Minuit passé. Et la ville est offerte aux aboiements des chiens errants. Les bouches exhalent de la vapeur à chaque souffle. «Jusqu’à présent, on a rarement tourné le jour, explique Ismaël en écrasant sa clope. Pas désagréable non plus de tourner la nuit. Même si ça ramollit l’énergie, ce choix de mise en scène était d’entrée de jeu nécessaire, l’atmosphère du film l’exigeait ». Une heure plus tard, l’équipe est rejointe par Ala Eddine Slim, compagnon de route sur Babylon, pour prêter cette fois son corps à la fiction. Et pour cause : il s’agit d’un plan pendant lequel l’auteur de Tlamess doit se branler dans les bois. Les yeux se fixent en billes immobiles lors d’une première démonstration. «Sans blague, vous croyez que je suis incapable de le faire, en trente secondes ?» gronde Ala, à fond dans son personnage de taxiste. «Moteur demandé.» Le bonhomme y va de bon cœur. Pourtant, ça ne va pas. « Il ne trouve pas le bon rythme», concède Youssef derrière le retour-vidéo. « Bon, allez, ça se retente », rétorque le chef op en suggérant de réajuster l’éclairage sur ses fesses. Cinq minutes plus tard, rebelote. La prise ne donne toujours rien de bien. « Peut-être qu’Ala devrait cambrer un peu plus son cul, et prendre son zizi de la main gauche », renchérit Fatma, baillant à se luxer la mâchoire, avant de s’esclaffer : « Sinon, on lui décernera le césar du pire branleur du cinéma ! »
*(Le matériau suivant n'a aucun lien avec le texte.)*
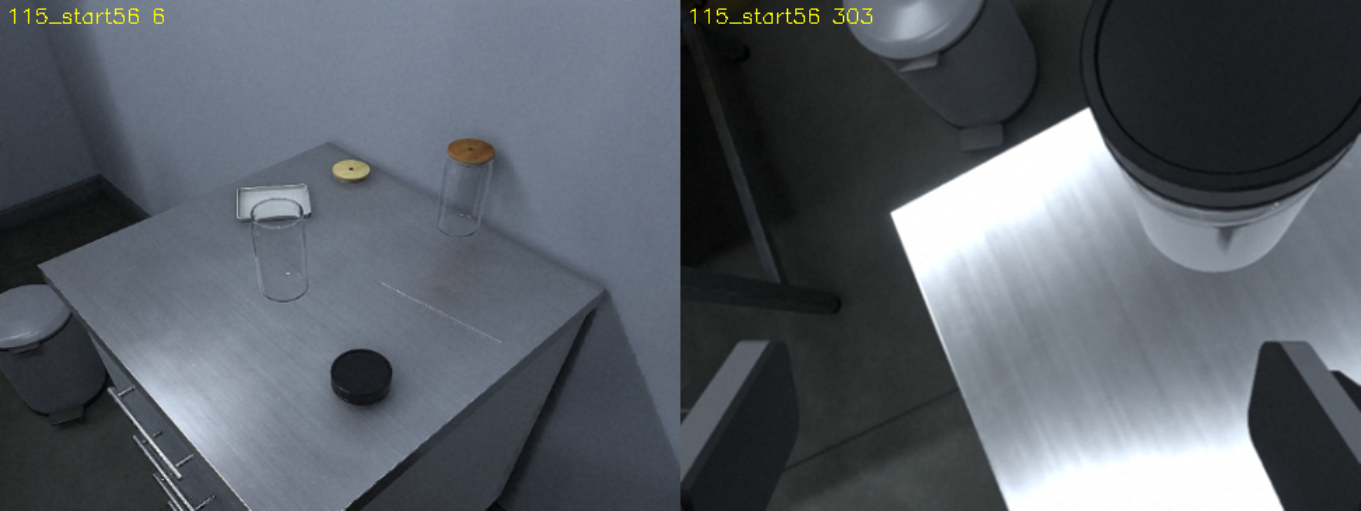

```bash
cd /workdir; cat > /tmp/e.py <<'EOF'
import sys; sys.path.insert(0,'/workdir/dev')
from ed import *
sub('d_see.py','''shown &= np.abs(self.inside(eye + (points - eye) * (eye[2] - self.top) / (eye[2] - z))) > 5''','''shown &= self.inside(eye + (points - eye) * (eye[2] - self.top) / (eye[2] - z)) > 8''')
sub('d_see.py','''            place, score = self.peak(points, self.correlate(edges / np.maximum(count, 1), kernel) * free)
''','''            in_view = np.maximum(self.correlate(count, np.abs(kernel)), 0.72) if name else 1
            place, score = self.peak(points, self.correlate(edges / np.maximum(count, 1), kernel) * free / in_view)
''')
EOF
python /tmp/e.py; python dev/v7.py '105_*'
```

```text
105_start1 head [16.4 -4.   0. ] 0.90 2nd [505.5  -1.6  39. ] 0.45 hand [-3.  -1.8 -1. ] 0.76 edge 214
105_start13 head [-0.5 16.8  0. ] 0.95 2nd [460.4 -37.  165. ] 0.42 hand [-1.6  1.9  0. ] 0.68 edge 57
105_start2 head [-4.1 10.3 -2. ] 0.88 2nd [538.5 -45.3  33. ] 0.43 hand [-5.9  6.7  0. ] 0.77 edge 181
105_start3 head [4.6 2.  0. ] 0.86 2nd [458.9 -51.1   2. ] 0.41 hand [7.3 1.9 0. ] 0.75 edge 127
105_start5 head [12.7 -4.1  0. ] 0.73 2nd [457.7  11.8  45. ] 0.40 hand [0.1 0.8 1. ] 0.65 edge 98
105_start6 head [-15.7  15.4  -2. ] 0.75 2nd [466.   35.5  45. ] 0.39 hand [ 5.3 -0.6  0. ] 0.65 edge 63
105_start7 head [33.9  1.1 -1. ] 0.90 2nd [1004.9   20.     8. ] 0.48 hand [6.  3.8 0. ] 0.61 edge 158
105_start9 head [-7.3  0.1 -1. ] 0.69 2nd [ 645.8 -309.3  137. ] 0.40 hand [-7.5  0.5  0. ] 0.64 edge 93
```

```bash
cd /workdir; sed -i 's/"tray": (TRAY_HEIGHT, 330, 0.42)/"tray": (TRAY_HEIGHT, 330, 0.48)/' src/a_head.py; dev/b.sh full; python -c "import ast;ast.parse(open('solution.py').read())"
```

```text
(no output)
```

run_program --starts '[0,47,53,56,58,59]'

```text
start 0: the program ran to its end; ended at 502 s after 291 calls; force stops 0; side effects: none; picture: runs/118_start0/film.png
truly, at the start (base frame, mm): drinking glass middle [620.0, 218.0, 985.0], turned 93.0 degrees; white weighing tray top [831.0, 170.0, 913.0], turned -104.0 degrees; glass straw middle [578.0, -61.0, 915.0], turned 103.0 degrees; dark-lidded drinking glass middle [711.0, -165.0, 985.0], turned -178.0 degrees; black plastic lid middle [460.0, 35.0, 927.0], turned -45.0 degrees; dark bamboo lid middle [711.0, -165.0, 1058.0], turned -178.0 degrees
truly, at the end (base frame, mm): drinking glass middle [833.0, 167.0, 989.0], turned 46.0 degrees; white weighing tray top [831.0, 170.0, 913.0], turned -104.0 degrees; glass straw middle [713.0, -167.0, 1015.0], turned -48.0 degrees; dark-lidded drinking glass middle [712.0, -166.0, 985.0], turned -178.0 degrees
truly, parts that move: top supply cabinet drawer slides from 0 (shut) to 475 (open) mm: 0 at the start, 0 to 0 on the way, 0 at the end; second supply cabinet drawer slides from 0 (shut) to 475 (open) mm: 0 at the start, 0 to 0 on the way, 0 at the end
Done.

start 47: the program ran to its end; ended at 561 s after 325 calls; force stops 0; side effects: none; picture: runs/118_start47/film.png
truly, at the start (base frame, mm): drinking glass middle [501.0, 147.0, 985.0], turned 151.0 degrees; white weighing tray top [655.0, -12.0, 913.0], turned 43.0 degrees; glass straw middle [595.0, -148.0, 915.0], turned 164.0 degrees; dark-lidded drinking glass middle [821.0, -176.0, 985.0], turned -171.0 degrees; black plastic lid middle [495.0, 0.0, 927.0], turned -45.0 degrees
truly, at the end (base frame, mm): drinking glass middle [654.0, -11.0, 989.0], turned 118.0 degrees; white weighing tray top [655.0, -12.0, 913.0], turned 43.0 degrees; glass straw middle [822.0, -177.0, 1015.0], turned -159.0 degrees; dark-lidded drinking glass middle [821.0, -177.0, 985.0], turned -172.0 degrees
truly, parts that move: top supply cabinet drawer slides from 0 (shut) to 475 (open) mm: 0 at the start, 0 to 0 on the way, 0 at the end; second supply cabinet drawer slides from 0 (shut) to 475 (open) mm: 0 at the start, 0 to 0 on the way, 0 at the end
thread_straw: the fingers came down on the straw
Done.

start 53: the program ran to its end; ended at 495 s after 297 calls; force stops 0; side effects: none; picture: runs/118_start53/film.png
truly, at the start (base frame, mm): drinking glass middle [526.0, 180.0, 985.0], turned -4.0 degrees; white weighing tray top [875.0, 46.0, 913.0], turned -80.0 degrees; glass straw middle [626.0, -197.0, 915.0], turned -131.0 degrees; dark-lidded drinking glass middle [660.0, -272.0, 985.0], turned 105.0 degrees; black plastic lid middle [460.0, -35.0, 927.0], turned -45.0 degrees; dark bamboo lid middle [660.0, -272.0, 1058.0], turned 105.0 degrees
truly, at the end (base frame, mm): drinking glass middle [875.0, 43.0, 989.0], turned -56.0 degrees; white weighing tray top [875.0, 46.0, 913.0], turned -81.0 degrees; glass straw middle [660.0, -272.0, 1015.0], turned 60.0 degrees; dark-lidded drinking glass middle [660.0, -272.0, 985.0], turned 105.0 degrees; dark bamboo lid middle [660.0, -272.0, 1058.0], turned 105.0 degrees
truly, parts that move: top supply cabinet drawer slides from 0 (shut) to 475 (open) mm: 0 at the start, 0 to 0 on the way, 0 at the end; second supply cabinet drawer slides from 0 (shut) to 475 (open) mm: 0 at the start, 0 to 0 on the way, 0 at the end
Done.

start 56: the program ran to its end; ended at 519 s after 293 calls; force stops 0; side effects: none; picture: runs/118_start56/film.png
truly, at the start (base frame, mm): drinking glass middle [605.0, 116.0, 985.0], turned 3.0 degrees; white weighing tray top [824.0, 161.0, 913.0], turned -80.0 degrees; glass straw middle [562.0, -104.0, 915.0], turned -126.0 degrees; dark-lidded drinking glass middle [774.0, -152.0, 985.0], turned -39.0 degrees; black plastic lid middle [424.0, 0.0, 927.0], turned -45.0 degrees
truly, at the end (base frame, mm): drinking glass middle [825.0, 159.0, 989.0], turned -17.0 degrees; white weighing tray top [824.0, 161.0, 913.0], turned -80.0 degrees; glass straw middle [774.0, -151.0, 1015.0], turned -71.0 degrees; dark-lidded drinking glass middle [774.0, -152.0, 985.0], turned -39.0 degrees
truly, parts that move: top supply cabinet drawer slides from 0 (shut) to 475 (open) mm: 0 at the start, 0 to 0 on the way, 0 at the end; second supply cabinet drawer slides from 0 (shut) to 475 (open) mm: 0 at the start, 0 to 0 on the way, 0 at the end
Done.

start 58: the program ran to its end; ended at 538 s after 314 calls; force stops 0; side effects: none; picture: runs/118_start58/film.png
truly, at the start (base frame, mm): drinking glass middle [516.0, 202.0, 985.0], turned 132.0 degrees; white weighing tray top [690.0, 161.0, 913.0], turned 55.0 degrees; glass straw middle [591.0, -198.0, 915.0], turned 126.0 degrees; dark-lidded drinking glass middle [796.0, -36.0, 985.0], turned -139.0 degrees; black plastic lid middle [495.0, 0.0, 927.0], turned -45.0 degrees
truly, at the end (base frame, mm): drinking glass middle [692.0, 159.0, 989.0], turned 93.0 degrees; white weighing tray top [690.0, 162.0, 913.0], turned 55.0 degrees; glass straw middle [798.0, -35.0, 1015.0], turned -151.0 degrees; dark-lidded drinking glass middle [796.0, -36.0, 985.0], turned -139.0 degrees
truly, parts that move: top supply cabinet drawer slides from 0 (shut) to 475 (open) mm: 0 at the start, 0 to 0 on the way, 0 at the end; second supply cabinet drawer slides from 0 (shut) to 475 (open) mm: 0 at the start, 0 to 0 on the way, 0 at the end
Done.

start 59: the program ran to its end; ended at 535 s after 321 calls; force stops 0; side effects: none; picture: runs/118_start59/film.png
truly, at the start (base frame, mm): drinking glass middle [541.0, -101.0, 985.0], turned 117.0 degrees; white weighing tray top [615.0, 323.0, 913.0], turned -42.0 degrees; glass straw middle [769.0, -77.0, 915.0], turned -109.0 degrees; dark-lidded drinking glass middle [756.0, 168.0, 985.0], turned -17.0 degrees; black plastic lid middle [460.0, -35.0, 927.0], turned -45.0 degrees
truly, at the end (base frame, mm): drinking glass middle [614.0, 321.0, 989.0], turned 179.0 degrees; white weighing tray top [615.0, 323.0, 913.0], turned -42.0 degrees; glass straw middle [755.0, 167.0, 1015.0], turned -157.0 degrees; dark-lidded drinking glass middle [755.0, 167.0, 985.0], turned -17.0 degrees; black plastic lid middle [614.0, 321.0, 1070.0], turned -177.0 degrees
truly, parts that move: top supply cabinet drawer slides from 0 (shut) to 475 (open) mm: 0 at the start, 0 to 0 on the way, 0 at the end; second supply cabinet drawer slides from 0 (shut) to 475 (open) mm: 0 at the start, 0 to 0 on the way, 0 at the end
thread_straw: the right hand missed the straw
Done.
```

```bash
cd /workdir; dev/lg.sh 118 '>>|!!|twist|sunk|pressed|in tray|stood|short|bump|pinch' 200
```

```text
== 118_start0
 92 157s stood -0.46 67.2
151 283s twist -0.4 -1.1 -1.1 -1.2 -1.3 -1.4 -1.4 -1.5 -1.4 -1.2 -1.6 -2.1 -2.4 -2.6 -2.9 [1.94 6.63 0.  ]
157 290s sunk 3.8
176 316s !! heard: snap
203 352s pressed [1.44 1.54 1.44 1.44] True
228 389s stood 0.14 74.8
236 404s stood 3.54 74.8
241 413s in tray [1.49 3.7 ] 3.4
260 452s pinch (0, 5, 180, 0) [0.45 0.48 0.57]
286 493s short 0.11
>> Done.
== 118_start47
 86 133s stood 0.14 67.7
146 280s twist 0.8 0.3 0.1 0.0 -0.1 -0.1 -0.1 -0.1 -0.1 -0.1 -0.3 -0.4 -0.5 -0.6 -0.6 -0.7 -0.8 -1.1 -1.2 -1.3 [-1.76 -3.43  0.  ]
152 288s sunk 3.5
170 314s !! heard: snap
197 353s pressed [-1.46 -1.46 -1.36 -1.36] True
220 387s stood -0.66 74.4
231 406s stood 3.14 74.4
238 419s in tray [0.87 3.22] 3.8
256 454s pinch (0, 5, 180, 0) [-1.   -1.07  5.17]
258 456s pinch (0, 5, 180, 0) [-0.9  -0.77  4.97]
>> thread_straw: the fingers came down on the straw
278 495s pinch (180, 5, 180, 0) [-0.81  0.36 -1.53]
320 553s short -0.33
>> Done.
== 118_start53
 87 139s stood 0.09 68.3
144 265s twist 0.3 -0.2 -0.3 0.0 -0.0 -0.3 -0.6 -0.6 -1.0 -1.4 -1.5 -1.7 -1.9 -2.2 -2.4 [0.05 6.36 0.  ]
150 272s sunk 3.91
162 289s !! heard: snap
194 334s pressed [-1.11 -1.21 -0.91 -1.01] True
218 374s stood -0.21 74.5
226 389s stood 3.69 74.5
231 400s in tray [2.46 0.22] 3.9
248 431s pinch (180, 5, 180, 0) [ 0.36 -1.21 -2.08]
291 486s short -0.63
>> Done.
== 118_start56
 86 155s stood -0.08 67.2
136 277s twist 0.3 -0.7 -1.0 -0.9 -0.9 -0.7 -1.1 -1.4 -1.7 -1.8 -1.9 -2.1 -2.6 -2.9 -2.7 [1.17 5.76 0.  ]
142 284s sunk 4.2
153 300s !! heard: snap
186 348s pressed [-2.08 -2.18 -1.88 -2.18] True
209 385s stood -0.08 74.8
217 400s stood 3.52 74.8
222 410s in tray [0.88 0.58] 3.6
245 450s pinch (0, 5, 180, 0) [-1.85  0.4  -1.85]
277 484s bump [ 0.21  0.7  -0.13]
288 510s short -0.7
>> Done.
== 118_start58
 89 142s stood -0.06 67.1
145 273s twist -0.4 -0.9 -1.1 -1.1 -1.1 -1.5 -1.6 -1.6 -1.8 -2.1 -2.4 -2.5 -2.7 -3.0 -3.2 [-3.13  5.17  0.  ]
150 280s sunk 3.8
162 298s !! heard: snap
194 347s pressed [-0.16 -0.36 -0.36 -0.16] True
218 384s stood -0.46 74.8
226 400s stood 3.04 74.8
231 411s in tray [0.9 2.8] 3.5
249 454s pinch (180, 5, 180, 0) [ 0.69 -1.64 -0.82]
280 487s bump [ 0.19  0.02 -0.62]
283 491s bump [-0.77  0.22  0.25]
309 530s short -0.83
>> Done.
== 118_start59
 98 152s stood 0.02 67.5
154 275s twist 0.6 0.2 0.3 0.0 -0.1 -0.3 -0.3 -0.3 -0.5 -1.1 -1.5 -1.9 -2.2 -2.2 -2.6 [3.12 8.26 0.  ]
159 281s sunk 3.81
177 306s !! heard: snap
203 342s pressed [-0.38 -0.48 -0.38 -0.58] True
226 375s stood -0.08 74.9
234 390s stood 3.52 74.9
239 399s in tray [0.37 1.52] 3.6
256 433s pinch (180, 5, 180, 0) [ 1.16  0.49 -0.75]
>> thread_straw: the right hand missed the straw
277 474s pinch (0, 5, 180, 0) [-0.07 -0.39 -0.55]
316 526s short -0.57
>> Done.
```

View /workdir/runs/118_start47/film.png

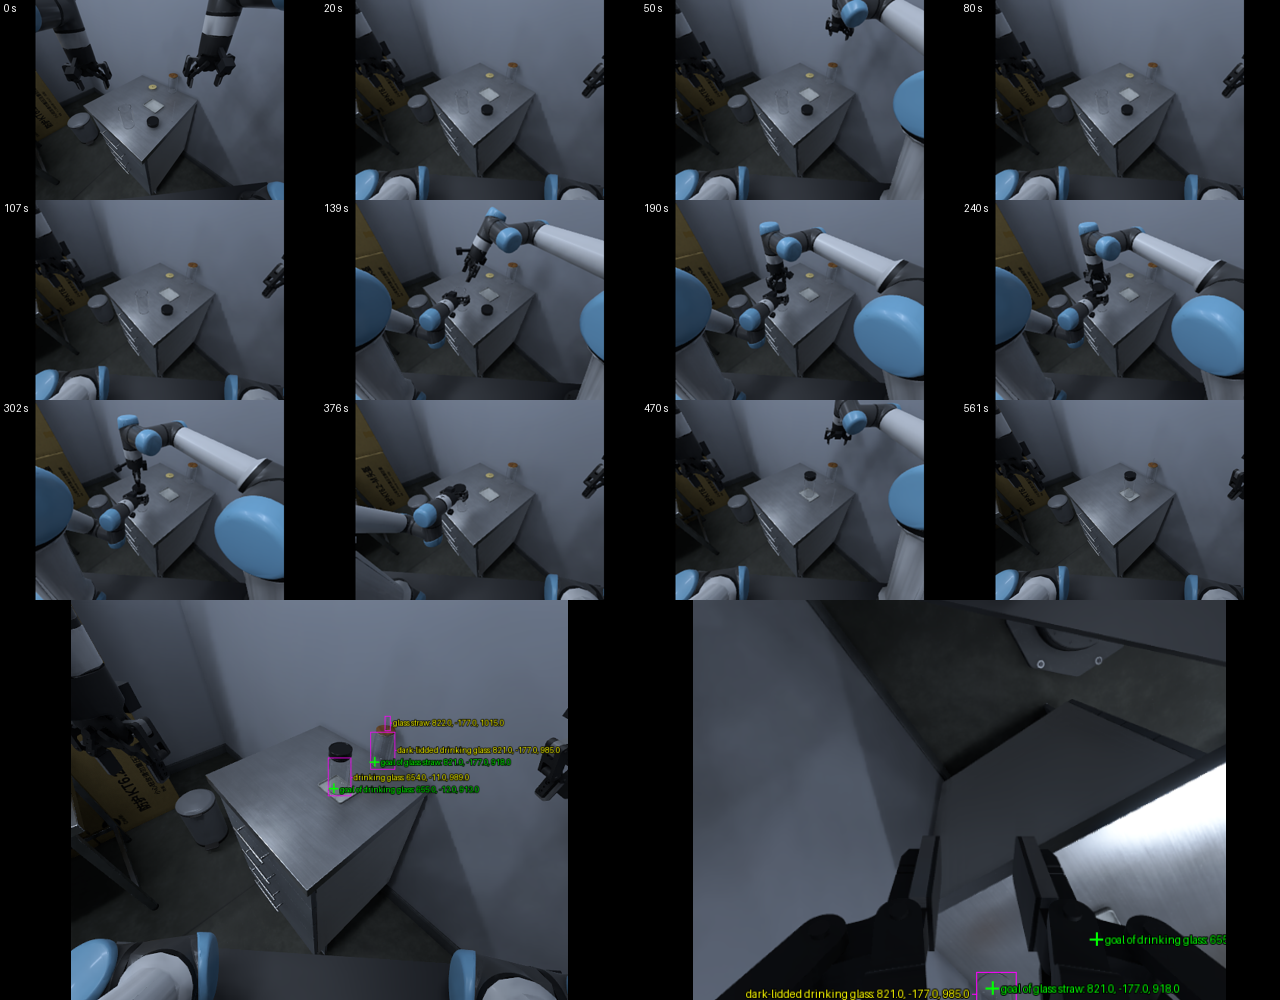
Même si les choses avancent moins vite que prévu, « c’est la dernière ligne droite », lance le régisseur, les traits tirés. L’équipe s’affaire, avec des têtes de quelques kilomètres de long, pour se diriger vers la forêt, alors que les lueurs de l’aube commencent à contrarier le ciel. «Au bout d’un certain temps, on ne va pas réussir à tourner ce plan si on ne se dépêche pas ». Sitôt la dernière prise installée, l’ingénieure son vérifie sa carte mémoire, pour éviter une nouvelle bourde. « Hier soir, explique Fatma, c’était la panique à bord. En l’espace de quelques minutes, Amal a failli perdre tout ce qu’elle avait enregistré. On ne sait pas par quel coup de chance les prises ont été sauvées ». Youssef, détenant le viseur, relance. «C’est bon pour moi ». Trois minutes plus tard, dernier cut. « Cette prise-là, on va la garder, lâche Ismaël. On peut remballer ».